Johnson argues that when an owner of a vehicle – i.e., Jenkins – has failed to obtain coverage for his vehicle, he should not be allowed to benefit from the No-Fault thresholds. This argument is supported by several writers in the area of no-fault benefits. See Michael K. Steenson, A Primer on Minnesota No-Fault Automobile Insurance, 7 Wm. Mitchell L. Rev. 313, 388 (1981) (stating that “quid pro quo for procuring the insurance required by the Act is the limited tort immunity granted by the tort thresholds. If the security has not been provided, the defendant is not entitled to that immunity”); Peter H. Berge and James R. Schwebel, The Practitioner's Guide to the Minnesota No-Fault Act § 8.3 (3d ed. 1988) (stating in a suit against such a driver no threshold need be shown). But the issues raised in this appeal do not include the issue whether a suit by Johnson against Jenkins himself would be subject to the No-Fault thresholds. Johnson seeks recovery from State Farm, not Jenkins. As Johnson's UM insurer, State Farm does not stand in Jenkins's shoes but in the shoes of Jenkins's absent liability insurer.

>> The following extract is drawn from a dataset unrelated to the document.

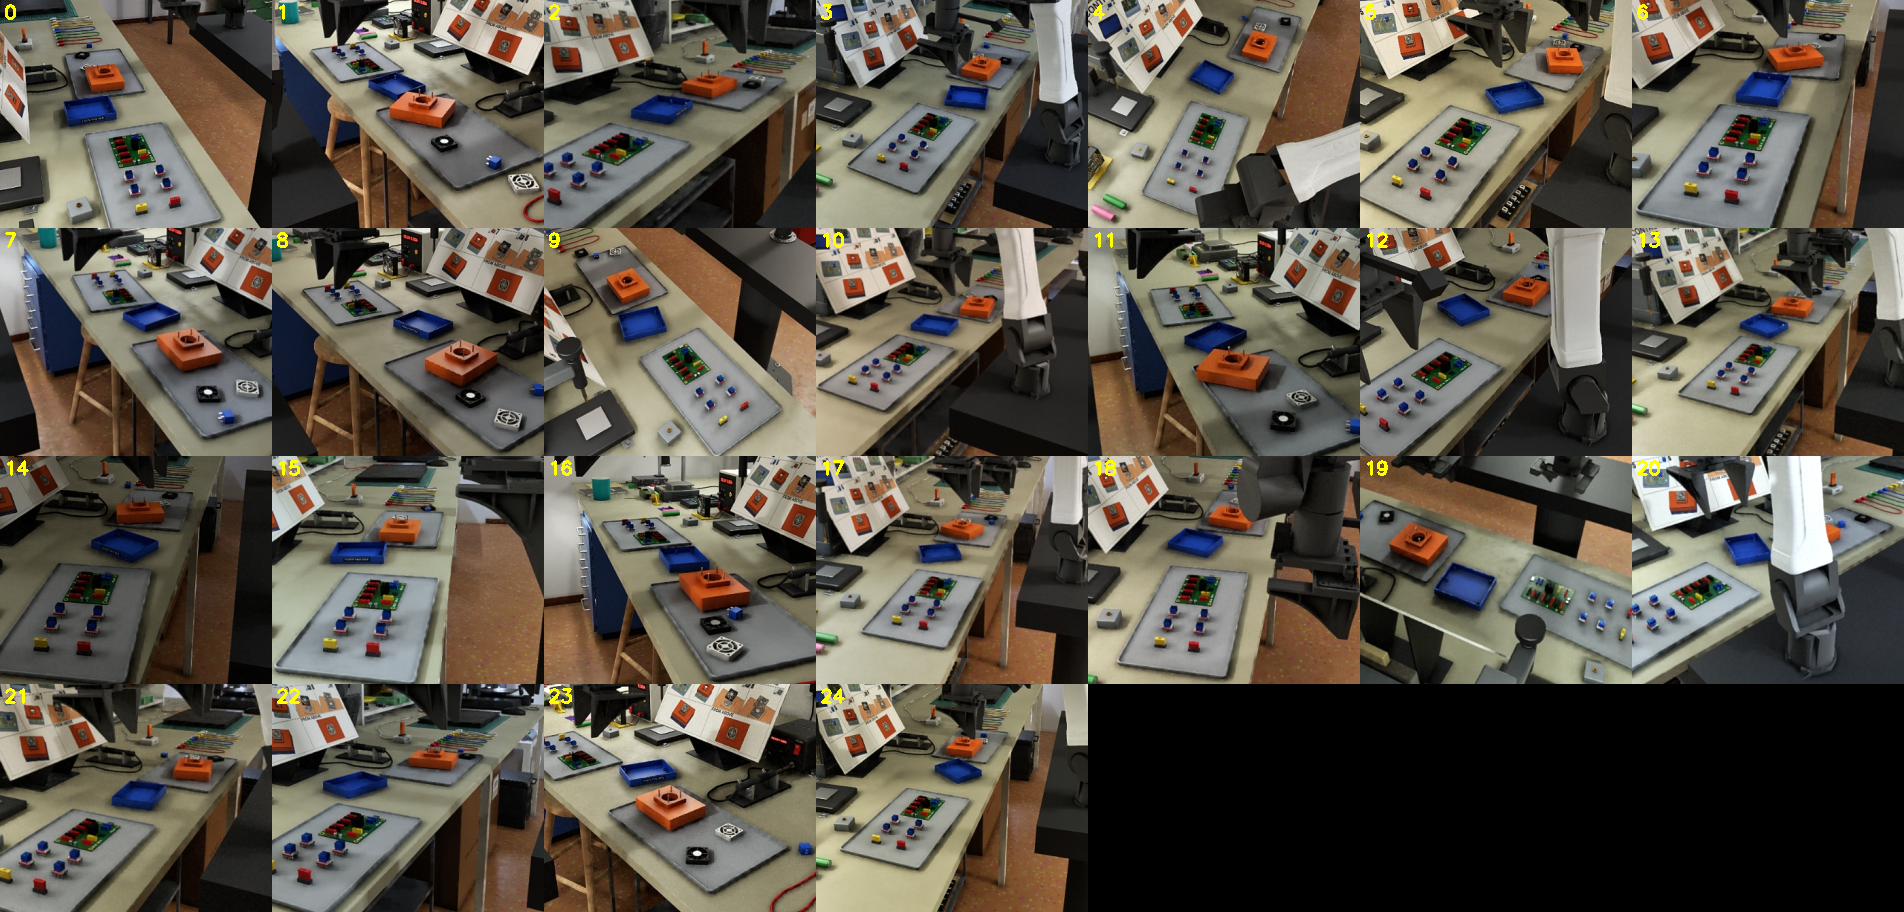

Finally, we note that the jury awarded Johnson damages only for economic loss. Johnson is entitled, by statute and pursuant to her insurance contract with State Farm, to receive the damages awarded by the jury, reduced by any basic economic loss benefits that she has already received from State Farm. See Minn. Stat. § 65B.49, subd. 3a(4) (providing that plaintiff may not recover UM benefits for damages paid or payable from basic economic loss benefits).


The statutory No-Fault thresholds apply to Johnson's UM action for noneconomic loss; however, because the jury awarded damages for only economic loss, Johnson is entitled to those damages, reduced by any no-fault benefits that she has already received from State Farm.

Affirmed in part and reversed and remanded in part.


[1] UM coverage requires that the insured be “legally entitled to recover damages for bodily injury from owners or operators of uninsured motor vehicles.” Minn. Stat. §  65B.43, subd. 18 (1996). State Farm's policy conditioned UM coverage on a determination that the owner or driver of the uninsured motor vehicle “legally owe the insured damages.” Commentators have described this coverage as “tort based,” which “depend[s] upon the negligent conduct of a tortfeasor.” Theodore J. Smetak, et al., Minnesota Motor Vehicle Insurance Manual, 284 (2d ed. 1994).